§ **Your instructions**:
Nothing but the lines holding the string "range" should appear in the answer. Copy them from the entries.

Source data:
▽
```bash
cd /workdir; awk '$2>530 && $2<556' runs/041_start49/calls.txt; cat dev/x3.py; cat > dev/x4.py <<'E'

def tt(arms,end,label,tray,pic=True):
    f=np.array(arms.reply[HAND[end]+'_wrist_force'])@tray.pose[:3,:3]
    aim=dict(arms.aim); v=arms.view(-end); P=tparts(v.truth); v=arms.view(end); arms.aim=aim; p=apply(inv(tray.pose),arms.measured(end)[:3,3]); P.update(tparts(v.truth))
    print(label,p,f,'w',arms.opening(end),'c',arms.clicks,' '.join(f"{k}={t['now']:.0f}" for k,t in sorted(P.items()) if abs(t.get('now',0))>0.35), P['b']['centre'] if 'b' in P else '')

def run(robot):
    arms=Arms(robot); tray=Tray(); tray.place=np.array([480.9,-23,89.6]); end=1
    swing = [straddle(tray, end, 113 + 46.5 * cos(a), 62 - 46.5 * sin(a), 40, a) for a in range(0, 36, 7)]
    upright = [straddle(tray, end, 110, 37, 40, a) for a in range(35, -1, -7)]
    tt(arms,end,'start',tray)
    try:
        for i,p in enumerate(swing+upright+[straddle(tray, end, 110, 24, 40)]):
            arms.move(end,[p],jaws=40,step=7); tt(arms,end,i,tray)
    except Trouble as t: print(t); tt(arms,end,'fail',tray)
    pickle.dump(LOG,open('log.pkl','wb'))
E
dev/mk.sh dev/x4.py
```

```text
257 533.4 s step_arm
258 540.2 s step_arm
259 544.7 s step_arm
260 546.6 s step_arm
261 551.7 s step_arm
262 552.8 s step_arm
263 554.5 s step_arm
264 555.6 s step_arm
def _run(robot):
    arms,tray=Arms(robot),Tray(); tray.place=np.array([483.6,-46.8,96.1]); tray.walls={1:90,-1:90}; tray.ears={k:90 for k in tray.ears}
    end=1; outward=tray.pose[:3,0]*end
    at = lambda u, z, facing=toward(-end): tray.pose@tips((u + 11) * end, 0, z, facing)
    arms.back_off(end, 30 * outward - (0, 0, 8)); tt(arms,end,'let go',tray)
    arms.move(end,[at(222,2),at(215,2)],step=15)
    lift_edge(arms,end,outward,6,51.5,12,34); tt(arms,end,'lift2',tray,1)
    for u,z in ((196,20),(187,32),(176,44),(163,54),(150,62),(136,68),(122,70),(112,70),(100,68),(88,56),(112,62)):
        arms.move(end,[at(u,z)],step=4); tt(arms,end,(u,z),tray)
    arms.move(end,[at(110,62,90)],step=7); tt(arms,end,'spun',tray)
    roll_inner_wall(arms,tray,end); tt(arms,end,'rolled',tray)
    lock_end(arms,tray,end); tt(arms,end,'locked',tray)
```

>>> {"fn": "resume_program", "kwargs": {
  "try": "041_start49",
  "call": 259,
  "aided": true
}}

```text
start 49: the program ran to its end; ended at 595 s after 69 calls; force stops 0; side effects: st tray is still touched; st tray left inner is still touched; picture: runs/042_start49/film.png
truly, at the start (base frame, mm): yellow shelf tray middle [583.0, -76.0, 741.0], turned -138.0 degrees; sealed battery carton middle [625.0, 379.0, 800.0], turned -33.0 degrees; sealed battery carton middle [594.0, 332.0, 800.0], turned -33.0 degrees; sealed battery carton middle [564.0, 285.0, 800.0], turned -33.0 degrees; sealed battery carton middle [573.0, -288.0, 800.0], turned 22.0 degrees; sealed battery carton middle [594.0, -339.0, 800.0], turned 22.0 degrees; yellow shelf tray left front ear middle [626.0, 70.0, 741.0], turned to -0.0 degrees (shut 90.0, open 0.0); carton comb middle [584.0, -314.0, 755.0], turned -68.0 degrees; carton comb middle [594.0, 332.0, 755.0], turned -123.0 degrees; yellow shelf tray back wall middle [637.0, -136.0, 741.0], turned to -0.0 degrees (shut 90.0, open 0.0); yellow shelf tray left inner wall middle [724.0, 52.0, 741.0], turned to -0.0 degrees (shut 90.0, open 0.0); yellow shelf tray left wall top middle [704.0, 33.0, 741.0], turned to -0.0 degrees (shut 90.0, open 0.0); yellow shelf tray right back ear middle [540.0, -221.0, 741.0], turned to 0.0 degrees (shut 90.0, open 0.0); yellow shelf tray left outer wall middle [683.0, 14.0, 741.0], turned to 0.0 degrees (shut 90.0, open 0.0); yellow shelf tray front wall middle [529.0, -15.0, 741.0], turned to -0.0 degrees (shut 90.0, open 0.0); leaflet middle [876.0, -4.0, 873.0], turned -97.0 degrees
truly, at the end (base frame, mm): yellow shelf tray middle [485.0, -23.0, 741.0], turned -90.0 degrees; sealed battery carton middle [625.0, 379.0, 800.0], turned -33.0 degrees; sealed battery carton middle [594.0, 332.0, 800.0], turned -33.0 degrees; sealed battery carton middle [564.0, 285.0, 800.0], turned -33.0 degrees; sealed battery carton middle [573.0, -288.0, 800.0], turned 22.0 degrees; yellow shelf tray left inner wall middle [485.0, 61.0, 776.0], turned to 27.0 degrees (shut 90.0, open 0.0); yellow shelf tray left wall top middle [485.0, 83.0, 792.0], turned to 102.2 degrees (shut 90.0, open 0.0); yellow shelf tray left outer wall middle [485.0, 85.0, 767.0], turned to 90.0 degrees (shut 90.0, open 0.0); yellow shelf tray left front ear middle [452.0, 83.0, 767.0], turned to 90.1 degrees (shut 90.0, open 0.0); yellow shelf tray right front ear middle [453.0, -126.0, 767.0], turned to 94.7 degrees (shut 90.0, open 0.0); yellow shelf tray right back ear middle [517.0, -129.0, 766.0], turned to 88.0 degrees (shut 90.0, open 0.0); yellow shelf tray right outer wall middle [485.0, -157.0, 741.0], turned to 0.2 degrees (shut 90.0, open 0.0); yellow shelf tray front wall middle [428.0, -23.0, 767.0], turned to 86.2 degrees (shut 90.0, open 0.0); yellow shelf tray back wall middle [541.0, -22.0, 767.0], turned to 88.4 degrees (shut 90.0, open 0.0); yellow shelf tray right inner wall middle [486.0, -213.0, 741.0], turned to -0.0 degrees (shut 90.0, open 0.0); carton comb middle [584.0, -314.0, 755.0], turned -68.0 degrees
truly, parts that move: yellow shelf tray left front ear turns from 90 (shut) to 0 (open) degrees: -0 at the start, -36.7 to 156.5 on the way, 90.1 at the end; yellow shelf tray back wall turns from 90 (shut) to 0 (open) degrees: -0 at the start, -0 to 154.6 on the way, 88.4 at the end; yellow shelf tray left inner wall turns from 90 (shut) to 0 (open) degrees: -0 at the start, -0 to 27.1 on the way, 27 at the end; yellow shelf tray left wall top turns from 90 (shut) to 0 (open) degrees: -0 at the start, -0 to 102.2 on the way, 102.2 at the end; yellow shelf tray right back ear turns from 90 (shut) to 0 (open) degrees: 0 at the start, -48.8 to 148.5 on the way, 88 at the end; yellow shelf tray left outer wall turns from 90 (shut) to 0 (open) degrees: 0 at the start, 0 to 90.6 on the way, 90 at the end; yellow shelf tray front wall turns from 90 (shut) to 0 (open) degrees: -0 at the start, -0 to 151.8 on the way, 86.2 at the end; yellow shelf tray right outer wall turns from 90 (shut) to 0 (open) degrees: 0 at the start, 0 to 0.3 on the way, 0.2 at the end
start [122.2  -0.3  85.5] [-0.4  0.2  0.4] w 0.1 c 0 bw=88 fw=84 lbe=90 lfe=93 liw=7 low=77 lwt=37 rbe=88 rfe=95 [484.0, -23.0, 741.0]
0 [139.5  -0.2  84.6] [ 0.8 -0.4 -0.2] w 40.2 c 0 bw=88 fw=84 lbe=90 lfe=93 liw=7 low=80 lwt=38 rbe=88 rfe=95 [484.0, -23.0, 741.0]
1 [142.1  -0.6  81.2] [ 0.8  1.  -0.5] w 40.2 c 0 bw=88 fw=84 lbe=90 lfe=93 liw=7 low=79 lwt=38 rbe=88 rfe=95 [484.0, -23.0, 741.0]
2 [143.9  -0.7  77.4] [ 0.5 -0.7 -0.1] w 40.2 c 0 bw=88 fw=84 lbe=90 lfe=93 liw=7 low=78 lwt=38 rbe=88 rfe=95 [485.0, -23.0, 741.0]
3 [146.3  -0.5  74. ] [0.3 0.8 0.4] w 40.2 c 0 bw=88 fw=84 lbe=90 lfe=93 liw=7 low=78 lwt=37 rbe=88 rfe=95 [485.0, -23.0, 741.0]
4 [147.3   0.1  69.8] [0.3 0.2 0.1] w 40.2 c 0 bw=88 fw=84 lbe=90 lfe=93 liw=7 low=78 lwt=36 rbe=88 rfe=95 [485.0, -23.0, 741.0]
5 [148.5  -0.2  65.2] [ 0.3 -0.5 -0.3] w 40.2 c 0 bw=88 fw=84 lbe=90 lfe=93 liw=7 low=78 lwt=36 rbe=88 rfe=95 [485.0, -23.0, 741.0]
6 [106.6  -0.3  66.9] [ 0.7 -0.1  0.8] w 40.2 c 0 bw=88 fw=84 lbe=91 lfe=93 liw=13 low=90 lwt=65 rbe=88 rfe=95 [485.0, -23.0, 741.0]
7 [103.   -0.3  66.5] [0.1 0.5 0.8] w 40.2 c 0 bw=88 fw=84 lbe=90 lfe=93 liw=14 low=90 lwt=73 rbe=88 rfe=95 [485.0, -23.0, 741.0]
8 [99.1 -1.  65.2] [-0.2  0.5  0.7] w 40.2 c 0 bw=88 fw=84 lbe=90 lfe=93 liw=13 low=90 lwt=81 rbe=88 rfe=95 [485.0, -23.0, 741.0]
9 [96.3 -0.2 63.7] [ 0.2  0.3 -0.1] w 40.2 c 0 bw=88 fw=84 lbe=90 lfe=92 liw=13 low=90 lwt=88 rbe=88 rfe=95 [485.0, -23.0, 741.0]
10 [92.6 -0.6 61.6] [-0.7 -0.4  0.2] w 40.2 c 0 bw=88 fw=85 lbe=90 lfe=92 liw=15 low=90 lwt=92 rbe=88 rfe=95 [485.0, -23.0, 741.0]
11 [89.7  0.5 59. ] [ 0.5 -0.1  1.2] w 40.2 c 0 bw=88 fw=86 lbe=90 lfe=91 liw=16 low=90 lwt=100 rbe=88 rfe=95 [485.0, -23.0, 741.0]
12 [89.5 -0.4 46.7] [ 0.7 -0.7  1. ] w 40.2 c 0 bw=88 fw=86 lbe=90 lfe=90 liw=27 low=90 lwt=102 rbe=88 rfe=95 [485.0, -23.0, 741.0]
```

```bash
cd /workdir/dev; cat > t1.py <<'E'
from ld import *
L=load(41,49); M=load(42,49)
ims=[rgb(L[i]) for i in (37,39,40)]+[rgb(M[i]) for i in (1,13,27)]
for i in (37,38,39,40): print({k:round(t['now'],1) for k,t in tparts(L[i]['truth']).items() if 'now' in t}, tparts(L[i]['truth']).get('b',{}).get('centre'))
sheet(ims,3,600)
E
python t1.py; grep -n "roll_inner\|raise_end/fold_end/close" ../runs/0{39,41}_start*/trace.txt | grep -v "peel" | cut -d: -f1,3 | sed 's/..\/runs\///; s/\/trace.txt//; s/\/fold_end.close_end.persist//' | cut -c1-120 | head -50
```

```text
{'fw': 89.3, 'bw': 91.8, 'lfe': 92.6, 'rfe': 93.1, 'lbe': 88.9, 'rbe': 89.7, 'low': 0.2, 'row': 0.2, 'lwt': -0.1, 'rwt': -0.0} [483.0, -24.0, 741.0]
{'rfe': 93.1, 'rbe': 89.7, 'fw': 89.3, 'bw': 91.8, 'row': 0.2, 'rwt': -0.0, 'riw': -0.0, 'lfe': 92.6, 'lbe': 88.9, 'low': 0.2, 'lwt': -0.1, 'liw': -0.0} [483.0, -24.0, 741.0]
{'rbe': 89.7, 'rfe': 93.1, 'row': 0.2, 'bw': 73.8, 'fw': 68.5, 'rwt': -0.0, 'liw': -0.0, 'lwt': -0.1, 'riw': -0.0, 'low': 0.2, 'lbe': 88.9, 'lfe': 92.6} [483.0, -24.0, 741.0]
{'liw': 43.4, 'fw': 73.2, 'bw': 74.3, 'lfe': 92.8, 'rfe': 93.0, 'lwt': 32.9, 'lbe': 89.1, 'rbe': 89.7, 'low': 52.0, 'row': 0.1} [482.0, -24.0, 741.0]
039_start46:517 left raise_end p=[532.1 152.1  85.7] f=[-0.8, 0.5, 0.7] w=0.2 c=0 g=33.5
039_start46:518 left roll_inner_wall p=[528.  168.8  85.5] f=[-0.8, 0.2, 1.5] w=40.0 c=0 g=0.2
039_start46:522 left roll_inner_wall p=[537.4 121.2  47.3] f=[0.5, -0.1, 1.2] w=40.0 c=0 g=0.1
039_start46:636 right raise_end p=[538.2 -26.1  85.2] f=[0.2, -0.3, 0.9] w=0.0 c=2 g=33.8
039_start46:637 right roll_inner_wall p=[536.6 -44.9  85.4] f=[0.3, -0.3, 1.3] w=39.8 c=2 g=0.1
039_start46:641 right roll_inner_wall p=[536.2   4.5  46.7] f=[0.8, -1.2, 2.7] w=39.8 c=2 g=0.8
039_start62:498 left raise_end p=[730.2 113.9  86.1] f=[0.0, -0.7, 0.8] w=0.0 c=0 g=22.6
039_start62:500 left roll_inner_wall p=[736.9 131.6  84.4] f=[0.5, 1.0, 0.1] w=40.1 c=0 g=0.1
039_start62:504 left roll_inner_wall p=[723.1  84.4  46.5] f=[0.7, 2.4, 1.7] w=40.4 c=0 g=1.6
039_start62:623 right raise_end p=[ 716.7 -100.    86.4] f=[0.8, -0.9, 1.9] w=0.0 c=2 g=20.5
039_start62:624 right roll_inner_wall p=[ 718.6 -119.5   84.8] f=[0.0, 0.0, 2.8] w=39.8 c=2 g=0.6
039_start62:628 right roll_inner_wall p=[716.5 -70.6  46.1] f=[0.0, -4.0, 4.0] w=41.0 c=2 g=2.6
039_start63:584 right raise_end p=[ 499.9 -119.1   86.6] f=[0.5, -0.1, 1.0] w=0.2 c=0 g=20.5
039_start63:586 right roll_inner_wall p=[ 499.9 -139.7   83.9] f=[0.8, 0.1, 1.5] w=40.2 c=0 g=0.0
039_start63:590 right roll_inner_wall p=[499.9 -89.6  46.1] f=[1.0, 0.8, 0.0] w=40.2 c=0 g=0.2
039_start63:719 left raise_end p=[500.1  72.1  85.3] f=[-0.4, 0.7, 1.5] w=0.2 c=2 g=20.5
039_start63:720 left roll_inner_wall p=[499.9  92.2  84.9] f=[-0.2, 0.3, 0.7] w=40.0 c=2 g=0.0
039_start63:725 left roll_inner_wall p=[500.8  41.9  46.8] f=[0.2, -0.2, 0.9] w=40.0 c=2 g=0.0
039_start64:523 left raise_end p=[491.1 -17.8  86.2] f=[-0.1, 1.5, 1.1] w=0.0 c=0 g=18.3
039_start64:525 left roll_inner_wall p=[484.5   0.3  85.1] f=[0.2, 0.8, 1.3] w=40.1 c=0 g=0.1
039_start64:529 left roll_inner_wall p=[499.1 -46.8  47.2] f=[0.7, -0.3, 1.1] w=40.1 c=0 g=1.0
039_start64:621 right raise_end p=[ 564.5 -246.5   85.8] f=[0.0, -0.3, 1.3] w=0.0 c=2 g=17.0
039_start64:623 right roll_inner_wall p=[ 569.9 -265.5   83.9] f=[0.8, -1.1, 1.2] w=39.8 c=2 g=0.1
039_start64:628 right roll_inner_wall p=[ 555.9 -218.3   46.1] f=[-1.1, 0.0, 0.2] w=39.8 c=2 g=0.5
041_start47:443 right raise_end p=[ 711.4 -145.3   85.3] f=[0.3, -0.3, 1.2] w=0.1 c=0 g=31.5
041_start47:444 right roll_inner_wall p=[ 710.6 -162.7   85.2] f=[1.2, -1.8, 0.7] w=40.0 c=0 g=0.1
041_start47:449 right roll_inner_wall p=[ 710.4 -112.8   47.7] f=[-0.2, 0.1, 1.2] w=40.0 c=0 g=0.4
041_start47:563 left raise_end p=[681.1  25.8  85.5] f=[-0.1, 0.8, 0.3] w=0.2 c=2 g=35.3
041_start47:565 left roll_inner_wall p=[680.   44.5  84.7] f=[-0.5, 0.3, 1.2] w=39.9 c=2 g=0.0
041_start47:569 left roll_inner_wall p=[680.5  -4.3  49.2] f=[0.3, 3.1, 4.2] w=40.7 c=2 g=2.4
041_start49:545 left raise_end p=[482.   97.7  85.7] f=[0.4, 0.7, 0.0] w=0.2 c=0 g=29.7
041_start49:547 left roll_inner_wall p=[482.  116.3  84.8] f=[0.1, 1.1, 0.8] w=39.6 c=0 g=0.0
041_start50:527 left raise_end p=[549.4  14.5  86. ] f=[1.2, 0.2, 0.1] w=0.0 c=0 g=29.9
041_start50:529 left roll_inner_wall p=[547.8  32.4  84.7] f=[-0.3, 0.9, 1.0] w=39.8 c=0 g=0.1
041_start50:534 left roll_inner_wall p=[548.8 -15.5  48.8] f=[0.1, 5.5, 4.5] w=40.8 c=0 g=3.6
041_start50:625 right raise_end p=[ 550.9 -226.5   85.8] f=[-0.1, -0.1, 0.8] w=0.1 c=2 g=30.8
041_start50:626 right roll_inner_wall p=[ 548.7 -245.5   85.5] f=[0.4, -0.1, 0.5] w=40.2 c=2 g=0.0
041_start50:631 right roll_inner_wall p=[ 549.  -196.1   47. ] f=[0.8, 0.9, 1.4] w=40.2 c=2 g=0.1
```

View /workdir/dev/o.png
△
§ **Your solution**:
    swing = [straddle(tray, end, 113 + 46.5 * cos(a), 62 - 46.5 * sin(a), 40, a) for a in range(0, 36, 7)]
    upright = [straddle(tray, end, 110, 37, 40, a) for a in range(35, -1, -7)]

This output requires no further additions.